Всё существо крохотной искорки наполнено восторгом. Чистым, сверкающим, ослепительным, но не ослепляющим. Слепнуть нельзя, даже от счастья. Где-то там, в воспоминаниях о пылающем горне, теперь навсегда покинутом, живёт уверенность, согретая надеждой. Искорка знает, что предстоит много и упорно трудиться, но так же точно она знает: всё достижимо. Не сразу, не вмиг, мелкими-мелкими шажками, осторожно, наугад, а стало быть, непременно на ощупь, невесомо касаясь разноцветных Прядей, тонкой сетью опутавших пространство. Долететь, прижаться, слиться в единое целое, вобрать в себя, одновременно растворяясь, почти исчезая. Вспорхнуть в новый полёт, но уже не искоркой, а язычком огня. Ворваться в море взволнованно дрожащих Нитей, протягивая следом ту, самую первую, самую родную.
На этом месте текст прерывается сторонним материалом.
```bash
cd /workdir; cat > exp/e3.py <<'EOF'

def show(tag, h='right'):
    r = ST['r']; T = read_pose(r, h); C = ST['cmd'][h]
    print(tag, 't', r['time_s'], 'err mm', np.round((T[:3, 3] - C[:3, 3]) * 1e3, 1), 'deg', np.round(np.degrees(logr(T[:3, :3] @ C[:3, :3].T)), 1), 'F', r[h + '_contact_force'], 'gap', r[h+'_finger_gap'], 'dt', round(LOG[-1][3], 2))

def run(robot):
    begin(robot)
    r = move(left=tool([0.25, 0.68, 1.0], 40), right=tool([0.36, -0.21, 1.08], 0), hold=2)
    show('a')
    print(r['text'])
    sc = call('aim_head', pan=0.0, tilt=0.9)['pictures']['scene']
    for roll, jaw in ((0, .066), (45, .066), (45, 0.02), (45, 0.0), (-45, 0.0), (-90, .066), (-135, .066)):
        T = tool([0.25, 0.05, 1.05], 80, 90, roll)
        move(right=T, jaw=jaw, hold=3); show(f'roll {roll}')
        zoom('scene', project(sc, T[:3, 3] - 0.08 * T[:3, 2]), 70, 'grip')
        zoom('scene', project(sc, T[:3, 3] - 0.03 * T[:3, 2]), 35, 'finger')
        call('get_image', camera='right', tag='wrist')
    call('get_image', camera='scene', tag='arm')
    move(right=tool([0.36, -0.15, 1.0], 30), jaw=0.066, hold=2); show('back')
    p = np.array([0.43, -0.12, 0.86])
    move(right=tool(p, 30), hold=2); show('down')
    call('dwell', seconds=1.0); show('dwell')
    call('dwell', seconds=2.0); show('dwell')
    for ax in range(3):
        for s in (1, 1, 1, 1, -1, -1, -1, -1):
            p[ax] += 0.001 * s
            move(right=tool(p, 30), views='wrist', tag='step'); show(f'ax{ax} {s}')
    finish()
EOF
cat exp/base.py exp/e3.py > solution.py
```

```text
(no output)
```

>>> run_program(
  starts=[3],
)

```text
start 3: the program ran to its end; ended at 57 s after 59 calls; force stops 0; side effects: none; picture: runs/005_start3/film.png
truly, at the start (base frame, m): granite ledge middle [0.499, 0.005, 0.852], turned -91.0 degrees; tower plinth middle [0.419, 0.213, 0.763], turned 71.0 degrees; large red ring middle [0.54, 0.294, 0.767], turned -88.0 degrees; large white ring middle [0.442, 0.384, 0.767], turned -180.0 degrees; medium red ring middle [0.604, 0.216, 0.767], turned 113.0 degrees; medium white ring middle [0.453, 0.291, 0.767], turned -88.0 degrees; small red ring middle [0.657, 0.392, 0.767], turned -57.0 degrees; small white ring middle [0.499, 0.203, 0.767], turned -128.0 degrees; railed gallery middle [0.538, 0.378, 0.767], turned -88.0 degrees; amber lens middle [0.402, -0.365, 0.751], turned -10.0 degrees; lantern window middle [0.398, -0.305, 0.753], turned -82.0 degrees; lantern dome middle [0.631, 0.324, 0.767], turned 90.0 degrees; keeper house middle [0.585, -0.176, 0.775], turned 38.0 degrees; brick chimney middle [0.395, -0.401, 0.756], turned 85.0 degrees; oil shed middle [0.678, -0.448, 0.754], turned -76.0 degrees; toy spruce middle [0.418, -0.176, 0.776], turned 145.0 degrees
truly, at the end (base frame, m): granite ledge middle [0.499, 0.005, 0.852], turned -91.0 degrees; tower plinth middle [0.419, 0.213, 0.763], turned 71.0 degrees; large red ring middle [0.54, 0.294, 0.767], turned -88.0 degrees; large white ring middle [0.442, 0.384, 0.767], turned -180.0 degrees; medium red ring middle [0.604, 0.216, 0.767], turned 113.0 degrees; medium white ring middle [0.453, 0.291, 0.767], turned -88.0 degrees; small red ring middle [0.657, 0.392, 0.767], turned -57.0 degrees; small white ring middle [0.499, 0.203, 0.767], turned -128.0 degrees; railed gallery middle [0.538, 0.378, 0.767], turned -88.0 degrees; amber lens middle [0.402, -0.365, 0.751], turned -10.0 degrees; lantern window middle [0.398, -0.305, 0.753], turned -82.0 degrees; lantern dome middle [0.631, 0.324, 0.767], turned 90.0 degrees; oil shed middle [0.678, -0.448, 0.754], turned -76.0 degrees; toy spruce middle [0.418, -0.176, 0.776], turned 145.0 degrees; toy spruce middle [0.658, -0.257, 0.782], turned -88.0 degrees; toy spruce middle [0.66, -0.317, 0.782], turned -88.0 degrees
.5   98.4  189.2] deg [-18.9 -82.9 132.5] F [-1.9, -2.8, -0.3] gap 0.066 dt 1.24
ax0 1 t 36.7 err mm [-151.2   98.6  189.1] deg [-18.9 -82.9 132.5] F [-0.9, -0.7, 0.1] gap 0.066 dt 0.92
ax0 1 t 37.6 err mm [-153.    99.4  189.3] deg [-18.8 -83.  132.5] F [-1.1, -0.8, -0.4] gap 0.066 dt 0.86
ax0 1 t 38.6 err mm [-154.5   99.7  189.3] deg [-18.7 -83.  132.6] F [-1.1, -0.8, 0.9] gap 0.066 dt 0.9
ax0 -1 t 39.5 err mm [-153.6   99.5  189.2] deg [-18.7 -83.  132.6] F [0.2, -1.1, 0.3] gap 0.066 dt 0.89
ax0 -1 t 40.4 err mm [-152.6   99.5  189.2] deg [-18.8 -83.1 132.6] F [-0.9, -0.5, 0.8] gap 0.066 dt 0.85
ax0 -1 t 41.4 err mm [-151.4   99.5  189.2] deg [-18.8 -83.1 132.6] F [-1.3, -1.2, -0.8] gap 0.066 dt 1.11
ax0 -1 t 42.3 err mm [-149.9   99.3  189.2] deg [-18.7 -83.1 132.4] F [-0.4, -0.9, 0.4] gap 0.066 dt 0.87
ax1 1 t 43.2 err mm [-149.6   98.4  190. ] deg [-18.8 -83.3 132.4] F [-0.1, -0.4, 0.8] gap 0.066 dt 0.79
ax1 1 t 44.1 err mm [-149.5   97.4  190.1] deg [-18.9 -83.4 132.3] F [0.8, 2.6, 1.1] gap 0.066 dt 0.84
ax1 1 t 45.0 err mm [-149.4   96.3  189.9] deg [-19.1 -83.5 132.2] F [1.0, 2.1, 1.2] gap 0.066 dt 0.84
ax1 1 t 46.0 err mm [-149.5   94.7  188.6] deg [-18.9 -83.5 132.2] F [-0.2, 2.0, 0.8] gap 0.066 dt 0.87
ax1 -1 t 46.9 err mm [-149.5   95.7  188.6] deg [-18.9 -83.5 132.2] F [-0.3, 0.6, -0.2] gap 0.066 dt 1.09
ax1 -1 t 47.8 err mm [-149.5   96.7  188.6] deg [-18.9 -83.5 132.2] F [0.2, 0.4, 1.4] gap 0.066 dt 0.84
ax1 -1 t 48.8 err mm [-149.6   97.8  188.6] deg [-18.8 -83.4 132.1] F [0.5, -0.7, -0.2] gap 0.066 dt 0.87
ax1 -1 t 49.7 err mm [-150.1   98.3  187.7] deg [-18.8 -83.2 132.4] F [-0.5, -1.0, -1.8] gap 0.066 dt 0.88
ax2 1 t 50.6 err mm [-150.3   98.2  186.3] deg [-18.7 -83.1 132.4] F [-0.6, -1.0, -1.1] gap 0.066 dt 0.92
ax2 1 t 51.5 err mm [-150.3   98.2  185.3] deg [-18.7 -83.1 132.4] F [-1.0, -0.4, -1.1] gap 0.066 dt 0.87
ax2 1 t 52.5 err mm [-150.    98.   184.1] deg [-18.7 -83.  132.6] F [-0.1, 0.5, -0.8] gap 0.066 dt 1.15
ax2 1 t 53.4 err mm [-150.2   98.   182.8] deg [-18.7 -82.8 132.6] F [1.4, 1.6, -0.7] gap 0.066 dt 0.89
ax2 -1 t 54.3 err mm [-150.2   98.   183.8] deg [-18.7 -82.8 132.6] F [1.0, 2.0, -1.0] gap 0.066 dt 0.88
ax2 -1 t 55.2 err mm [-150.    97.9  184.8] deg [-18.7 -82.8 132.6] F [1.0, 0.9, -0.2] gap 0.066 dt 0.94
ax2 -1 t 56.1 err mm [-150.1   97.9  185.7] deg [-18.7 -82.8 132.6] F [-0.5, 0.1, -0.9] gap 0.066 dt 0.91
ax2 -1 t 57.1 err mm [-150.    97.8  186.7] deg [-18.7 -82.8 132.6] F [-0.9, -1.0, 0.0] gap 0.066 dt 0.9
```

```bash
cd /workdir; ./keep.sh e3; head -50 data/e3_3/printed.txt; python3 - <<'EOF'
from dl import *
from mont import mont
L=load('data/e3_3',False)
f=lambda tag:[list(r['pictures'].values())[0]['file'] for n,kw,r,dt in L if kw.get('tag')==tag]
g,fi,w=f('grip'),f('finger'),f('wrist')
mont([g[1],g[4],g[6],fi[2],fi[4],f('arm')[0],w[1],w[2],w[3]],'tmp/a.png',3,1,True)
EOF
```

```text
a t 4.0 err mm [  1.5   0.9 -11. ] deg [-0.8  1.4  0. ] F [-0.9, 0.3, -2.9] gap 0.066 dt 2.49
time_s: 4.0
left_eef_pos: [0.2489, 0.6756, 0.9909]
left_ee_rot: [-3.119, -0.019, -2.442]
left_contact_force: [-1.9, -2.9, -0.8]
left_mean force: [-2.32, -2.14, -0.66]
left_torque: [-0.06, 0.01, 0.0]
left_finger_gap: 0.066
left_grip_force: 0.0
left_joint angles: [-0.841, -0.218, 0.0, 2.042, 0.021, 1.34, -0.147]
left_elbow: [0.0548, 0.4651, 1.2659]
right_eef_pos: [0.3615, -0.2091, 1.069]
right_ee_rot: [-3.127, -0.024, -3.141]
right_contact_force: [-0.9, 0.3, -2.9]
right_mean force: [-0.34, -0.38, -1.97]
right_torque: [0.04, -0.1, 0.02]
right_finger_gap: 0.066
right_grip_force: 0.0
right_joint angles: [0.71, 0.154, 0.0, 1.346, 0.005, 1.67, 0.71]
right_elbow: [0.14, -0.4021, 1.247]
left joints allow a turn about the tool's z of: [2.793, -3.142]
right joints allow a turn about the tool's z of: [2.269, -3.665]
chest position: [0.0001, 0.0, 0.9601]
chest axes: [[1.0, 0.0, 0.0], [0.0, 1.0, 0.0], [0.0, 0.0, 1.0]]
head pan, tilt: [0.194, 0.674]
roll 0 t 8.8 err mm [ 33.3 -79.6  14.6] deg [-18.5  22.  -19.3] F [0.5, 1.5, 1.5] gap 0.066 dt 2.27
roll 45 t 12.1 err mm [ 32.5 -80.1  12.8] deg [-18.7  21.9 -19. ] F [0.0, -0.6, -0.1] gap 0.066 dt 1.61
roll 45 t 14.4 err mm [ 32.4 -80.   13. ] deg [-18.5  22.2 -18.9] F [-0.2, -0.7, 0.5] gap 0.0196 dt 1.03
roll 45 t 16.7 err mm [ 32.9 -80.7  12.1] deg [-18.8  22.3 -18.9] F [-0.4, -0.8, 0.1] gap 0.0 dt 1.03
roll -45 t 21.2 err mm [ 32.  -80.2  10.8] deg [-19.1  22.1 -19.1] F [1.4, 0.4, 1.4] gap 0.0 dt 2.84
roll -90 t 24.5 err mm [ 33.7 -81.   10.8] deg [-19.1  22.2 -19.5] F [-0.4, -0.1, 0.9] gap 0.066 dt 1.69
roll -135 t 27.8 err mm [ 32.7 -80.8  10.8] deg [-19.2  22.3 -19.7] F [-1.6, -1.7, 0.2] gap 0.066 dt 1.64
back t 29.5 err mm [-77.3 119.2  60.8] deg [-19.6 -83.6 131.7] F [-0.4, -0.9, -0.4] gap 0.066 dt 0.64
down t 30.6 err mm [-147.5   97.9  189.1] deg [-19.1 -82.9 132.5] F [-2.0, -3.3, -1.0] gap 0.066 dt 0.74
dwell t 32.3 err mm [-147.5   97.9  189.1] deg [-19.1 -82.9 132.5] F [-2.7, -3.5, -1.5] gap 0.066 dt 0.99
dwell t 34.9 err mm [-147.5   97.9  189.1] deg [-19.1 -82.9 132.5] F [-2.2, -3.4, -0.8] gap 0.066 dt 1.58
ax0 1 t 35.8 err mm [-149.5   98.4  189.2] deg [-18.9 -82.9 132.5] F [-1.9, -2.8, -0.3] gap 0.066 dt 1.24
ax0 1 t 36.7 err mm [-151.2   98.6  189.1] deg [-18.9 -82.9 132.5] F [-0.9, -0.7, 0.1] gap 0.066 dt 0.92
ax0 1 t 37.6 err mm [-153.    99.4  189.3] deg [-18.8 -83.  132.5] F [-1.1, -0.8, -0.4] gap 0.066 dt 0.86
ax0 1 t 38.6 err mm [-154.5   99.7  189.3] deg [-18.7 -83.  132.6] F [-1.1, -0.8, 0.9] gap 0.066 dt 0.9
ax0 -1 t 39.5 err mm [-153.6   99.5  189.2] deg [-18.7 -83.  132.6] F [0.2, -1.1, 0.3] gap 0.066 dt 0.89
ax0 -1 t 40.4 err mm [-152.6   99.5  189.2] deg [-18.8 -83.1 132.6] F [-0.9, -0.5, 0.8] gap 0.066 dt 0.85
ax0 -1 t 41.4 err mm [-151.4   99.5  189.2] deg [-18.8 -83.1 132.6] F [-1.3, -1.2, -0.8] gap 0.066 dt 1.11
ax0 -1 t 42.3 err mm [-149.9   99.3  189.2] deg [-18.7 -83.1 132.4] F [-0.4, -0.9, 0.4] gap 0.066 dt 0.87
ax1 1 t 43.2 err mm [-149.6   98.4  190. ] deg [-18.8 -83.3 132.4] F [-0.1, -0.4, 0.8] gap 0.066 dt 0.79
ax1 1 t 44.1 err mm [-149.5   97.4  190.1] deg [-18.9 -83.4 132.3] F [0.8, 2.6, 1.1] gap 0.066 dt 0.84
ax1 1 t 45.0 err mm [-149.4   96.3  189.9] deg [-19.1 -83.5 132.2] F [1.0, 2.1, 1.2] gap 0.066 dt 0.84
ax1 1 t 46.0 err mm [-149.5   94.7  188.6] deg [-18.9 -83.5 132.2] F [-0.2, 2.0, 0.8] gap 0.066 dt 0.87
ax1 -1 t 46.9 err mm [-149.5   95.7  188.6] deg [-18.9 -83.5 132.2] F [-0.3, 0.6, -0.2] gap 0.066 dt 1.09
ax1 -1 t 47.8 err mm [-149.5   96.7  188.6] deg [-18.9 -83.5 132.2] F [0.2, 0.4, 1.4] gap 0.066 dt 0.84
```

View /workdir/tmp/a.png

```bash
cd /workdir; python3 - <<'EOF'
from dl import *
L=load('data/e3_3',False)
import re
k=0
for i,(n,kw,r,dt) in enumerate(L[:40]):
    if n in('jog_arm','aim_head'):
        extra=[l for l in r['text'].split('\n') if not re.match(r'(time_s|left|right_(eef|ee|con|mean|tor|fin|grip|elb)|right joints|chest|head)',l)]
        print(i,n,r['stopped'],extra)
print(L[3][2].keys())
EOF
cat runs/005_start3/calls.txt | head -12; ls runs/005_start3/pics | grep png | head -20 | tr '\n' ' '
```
Стежок за стежком, пока неровные и неумелые, но ведь это только начало...
Искорка живёт. Искорка разгорается, по крупинке прирастая собственным миром. Восторг не убывает, и вскоре у него появляется новая закадычная подруга. Гордость. Новый мир прекрасен и дружелюбен, Нити тают от смелеющего дыхания искорки, принимают её тепло и принимают... решение быть с ней. Не принадлежать, ведь никто никого не желает подчинить. Быть вместе. Навсегда. И вечно лететь вперёд, всё к новым и новым...
Прозрачная сталь волосяного лезвия появляется на пути слишком внезапно, чтобы можно было метнуться в сторону и уйти от столкновения. Нить врезается в искорку, рассекает сверкающее тельце. Половинки легко находят друг друга вновь и восстанавливают утраченное, но к восторгу и гордости примешивается удивление. Зачем? Почему?
Искорка возвращается, приближается к обидчице, теперь уже осторожничая, а потому успевая отпрянуть, когда туго натянутая, струна повторяет атаку. Эта Нить столь же ярка, а стало быть, жива, как и все прочие, но почему же она не хочет принять тепло новорождённого? Почему сражается, разве здесь уместны бои? Искорка непонимающе замедляет своё движение, наблюдая за настороженно напряжённой Нитью. Может быть, в ней какой-то изъян? Может быть, это плохая Нить? Но если она плоха, то достойна ли стать основой для нового мира?